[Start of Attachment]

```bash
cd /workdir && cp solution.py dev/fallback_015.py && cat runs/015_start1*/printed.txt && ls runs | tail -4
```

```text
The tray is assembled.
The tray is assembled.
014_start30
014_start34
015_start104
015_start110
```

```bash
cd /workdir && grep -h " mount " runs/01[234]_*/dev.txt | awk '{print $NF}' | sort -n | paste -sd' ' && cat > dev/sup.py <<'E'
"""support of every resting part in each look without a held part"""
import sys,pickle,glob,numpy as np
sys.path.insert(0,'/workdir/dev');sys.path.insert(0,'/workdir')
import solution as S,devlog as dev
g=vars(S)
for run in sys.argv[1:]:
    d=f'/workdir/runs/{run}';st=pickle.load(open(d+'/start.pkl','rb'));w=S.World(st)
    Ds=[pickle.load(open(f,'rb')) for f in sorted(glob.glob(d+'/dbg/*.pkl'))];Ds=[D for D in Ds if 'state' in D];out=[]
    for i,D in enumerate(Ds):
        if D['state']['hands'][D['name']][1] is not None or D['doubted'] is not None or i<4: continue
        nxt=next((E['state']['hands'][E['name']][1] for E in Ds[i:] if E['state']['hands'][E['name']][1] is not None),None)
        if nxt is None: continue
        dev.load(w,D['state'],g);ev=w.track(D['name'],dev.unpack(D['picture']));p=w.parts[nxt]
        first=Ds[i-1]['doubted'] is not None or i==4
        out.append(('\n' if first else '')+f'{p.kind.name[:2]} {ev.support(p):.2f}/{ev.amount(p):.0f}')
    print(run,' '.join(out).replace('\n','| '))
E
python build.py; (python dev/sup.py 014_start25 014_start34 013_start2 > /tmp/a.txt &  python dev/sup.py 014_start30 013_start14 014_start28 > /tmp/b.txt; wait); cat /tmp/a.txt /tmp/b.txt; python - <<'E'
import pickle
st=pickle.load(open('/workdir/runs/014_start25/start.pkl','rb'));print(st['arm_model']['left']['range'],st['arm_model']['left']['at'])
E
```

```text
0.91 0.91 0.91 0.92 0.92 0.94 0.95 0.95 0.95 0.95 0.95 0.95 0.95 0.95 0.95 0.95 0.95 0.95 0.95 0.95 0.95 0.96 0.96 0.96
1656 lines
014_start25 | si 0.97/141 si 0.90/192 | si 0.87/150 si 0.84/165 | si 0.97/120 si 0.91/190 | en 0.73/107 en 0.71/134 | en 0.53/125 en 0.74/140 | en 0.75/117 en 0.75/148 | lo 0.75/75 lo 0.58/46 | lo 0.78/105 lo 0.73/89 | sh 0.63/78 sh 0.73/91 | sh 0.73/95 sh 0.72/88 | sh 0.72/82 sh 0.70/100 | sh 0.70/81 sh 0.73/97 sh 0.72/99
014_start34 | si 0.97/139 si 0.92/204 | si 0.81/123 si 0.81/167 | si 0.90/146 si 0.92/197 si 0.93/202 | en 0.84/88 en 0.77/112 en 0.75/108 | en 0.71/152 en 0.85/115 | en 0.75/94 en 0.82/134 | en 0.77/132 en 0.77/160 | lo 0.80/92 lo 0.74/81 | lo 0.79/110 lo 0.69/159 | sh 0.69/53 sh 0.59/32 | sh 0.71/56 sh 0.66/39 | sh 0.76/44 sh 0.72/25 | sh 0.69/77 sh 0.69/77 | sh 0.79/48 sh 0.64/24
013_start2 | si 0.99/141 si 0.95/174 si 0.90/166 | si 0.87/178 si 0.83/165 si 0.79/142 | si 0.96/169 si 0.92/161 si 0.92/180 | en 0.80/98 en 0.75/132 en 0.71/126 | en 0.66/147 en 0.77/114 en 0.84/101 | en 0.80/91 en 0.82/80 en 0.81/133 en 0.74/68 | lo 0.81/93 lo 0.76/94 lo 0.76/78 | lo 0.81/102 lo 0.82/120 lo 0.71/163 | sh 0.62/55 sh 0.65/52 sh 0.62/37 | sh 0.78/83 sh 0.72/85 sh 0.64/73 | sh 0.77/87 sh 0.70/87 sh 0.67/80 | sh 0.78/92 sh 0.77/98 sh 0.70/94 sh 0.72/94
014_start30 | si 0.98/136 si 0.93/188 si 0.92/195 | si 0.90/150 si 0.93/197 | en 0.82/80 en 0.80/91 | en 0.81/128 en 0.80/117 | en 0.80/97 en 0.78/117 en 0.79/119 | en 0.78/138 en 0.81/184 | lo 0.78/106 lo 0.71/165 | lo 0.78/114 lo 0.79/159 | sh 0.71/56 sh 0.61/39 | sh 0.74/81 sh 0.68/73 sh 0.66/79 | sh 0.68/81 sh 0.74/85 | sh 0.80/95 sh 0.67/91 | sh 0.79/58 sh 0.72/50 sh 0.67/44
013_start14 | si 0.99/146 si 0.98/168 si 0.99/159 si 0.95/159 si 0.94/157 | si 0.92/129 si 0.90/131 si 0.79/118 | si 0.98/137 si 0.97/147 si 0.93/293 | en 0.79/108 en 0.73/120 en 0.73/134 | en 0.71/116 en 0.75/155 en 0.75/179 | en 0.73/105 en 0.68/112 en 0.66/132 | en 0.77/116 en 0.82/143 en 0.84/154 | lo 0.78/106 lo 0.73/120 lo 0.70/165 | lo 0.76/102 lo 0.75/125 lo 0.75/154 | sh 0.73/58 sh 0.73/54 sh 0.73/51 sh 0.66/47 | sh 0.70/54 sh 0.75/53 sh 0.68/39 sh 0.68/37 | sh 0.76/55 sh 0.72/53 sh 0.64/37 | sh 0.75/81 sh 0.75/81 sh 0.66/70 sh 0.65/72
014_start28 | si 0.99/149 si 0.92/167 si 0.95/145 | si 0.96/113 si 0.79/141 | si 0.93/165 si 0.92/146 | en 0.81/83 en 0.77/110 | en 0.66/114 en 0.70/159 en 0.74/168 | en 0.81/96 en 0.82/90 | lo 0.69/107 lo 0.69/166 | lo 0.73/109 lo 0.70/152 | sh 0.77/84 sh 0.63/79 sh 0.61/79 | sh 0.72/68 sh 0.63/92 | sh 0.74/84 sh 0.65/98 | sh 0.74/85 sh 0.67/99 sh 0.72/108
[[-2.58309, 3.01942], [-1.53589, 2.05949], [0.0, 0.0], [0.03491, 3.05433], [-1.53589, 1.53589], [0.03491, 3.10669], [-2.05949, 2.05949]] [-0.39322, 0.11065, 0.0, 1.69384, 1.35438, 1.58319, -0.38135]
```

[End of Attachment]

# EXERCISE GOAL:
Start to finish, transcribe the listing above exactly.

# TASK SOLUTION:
```bash
cd /workdir && cp solution.py dev/fallback_015.py && cat runs/015_start1*/printed.txt && ls runs | tail -4
```

```text
The tray is assembled.
The tray is assembled.
014_start30
014_start34
015_start104
015_start110
```

```bash
cd /workdir && grep -h " mount " runs/01[234]_*/dev.txt | awk '{print $NF}' | sort -n | paste -sd' ' && cat > dev/sup.py <<'E'
"""support of every resting part in each look without a held part"""
import sys,pickle,glob,numpy as np
sys.path.insert(0,'/workdir/dev');sys.path.insert(0,'/workdir')
import solution as S,devlog as dev
g=vars(S)
for run in sys.argv[1:]:
    d=f'/workdir/runs/{run}';st=pickle.load(open(d+'/start.pkl','rb'));w=S.World(st)
    Ds=[pickle.load(open(f,'rb')) for f in sorted(glob.glob(d+'/dbg/*.pkl'))];Ds=[D for D in Ds if 'state' in D];out=[]
    for i,D in enumerate(Ds):
        if D['state']['hands'][D['name']][1] is not None or D['doubted'] is not None or i<4: continue
        nxt=next((E['state']['hands'][E['name']][1] for E in Ds[i:] if E['state']['hands'][E['name']][1] is not None),None)
        if nxt is None: continue
        dev.load(w,D['state'],g);ev=w.track(D['name'],dev.unpack(D['picture']));p=w.parts[nxt]
        first=Ds[i-1]['doubted'] is not None or i==4
        out.append(('\n' if first else '')+f'{p.kind.name[:2]} {ev.support(p):.2f}/{ev.amount(p):.0f}')
    print(run,' '.join(out).replace('\n','| '))
E
python build.py; (python dev/sup.py 014_start25 014_start34 013_start2 > /tmp/a.txt &  python dev/sup.py 014_start30 013_start14 014_start28 > /tmp/b.txt; wait); cat /tmp/a.txt /tmp/b.txt; python - <<'E'
import pickle
st=pickle.load(open('/workdir/runs/014_start25/start.pkl','rb'));print(st['arm_model']['left']['range'],st['arm_model']['left']['at'])
E
```

```text
0.91 0.91 0.91 0.92 0.92 0.94 0.95 0.95 0.95 0.95 0.95 0.95 0.95 0.95 0.95 0.95 0.95 0.95 0.95 0.95 0.95 0.96 0.96 0.96
1656 lines
014_start25 | si 0.97/141 si 0.90/192 | si 0.87/150 si 0.84/165 | si 0.97/120 si 0.91/190 | en 0.73/107 en 0.71/134 | en 0.53/125 en 0.74/140 | en 0.75/117 en 0.75/148 | lo 0.75/75 lo 0.58/46 | lo 0.78/105 lo 0.73/89 | sh 0.63/78 sh 0.73/91 | sh 0.73/95 sh 0.72/88 | sh 0.72/82 sh 0.70/100 | sh 0.70/81 sh 0.73/97 sh 0.72/99
014_start34 | si 0.97/139 si 0.92/204 | si 0.81/123 si 0.81/167 | si 0.90/146 si 0.92/197 si 0.93/202 | en 0.84/88 en 0.77/112 en 0.75/108 | en 0.71/152 en 0.85/115 | en 0.75/94 en 0.82/134 | en 0.77/132 en 0.77/160 | lo 0.80/92 lo 0.74/81 | lo 0.79/110 lo 0.69/159 | sh 0.69/53 sh 0.59/32 | sh 0.71/56 sh 0.66/39 | sh 0.76/44 sh 0.72/25 | sh 0.69/77 sh 0.69/77 | sh 0.79/48 sh 0.64/24
013_start2 | si 0.99/141 si 0.95/174 si 0.90/166 | si 0.87/178 si 0.83/165 si 0.79/142 | si 0.96/169 si 0.92/161 si 0.92/180 | en 0.80/98 en 0.75/132 en 0.71/126 | en 0.66/147 en 0.77/114 en 0.84/101 | en 0.80/91 en 0.82/80 en 0.81/133 en 0.74/68 | lo 0.81/93 lo 0.76/94 lo 0.76/78 | lo 0.81/102 lo 0.82/120 lo 0.71/163 | sh 0.62/55 sh 0.65/52 sh 0.62/37 | sh 0.78/83 sh 0.72/85 sh 0.64/73 | sh 0.77/87 sh 0.70/87 sh 0.67/80 | sh 0.78/92 sh 0.77/98 sh 0.70/94 sh 0.72/94
014_start30 | si 0.98/136 si 0.93/188 si 0.92/195 | si 0.90/150 si 0.93/197 | en 0.82/80 en 0.80/91 | en 0.81/128 en 0.80/117 | en 0.80/97 en 0.78/117 en 0.79/119 | en 0.78/138 en 0.81/184 | lo 0.78/106 lo 0.71/165 | lo 0.78/114 lo 0.79/159 | sh 0.71/56 sh 0.61/39 | sh 0.74/81 sh 0.68/73 sh 0.66/79 | sh 0.68/81 sh 0.74/85 | sh 0.80/95 sh 0.67/91 | sh 0.79/58 sh 0.72/50 sh 0.67/44
013_start14 | si 0.99/146 si 0.98/168 si 0.99/159 si 0.95/159 si 0.94/157 | si 0.92/129 si 0.90/131 si 0.79/118 | si 0.98/137 si 0.97/147 si 0.93/293 | en 0.79/108 en 0.73/120 en 0.73/134 | en 0.71/116 en 0.75/155 en 0.75/179 | en 0.73/105 en 0.68/112 en 0.66/132 | en 0.77/116 en 0.82/143 en 0.84/154 | lo 0.78/106 lo 0.73/120 lo 0.70/165 | lo 0.76/102 lo 0.75/125 lo 0.75/154 | sh 0.73/58 sh 0.73/54 sh 0.73/51 sh 0.66/47 | sh 0.70/54 sh 0.75/53 sh 0.68/39 sh 0.68/37 | sh 0.76/55 sh 0.72/53 sh 0.64/37 | sh 0.75/81 sh 0.75/81 sh 0.66/70 sh 0.65/72
014_start28 | si 0.99/149 si 0.92/167 si 0.95/145 | si 0.96/113 si 0.79/141 | si 0.93/165 si 0.92/146 | en 0.81/83 en 0.77/110 | en 0.66/114 en 0.70/159 en 0.74/168 | en 0.81/96 en 0.82/90 | lo 0.69/107 lo 0.69/166 | lo 0.73/109 lo 0.70/152 | sh 0.77/84 sh 0.63/79 sh 0.61/79 | sh 0.72/68 sh 0.63/92 | sh 0.74/84 sh 0.65/98 | sh 0.74/85 sh 0.67/99 sh 0.72/108
[[-2.58309, 3.01942], [-1.53589, 2.05949], [0.0, 0.0], [0.03491, 3.05433], [-1.53589, 1.53589], [0.03491, 3.10669], [-2.05949, 2.05949]] [-0.39322, 0.11065, 0.0, 1.69384, 1.35438, 1.58319, -0.38135]
```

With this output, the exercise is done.